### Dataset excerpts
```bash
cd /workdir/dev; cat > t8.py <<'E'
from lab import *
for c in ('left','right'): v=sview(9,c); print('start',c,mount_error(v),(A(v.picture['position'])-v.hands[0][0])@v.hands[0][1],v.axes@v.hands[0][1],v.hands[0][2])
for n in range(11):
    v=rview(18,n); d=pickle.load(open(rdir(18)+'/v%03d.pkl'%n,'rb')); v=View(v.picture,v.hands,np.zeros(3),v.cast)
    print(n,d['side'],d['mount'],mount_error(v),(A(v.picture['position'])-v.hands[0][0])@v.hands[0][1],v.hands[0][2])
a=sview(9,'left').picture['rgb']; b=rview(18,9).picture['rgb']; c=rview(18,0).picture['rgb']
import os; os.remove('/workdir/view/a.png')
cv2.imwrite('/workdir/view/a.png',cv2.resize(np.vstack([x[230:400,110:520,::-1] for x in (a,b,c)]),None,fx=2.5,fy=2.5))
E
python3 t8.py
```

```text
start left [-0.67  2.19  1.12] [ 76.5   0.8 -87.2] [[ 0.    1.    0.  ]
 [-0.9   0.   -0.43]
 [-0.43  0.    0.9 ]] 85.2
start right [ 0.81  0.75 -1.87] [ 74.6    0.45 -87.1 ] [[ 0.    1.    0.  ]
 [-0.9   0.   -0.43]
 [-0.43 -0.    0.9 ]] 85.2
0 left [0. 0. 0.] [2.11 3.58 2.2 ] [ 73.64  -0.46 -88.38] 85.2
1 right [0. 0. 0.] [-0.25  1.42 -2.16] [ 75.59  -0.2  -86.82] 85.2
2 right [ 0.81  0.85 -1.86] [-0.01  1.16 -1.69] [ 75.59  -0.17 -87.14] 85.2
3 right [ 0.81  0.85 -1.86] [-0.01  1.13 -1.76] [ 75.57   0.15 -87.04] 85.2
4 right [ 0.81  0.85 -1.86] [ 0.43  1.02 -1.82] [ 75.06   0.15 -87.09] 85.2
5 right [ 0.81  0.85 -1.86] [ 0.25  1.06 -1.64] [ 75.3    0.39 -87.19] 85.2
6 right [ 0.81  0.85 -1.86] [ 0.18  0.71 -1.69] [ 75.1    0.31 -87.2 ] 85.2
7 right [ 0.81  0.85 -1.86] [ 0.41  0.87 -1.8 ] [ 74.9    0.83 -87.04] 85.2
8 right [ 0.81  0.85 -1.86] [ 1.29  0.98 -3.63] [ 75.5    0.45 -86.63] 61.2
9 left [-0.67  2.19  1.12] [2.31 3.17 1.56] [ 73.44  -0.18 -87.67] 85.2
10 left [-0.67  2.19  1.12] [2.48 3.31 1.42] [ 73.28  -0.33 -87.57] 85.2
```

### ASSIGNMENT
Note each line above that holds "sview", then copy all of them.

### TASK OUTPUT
for c in ('left','right'): v=sview(9,c); print('start',c,mount_error(v),(A(v.picture['position'])-v.hands[0][0])@v.hands[0][1],v.axes@v.hands[0][1],v.hands[0][2])
a=sview(9,'left').picture['rgb']; b=rview(18,9).picture['rgb']; c=rview(18,0).picture['rgb']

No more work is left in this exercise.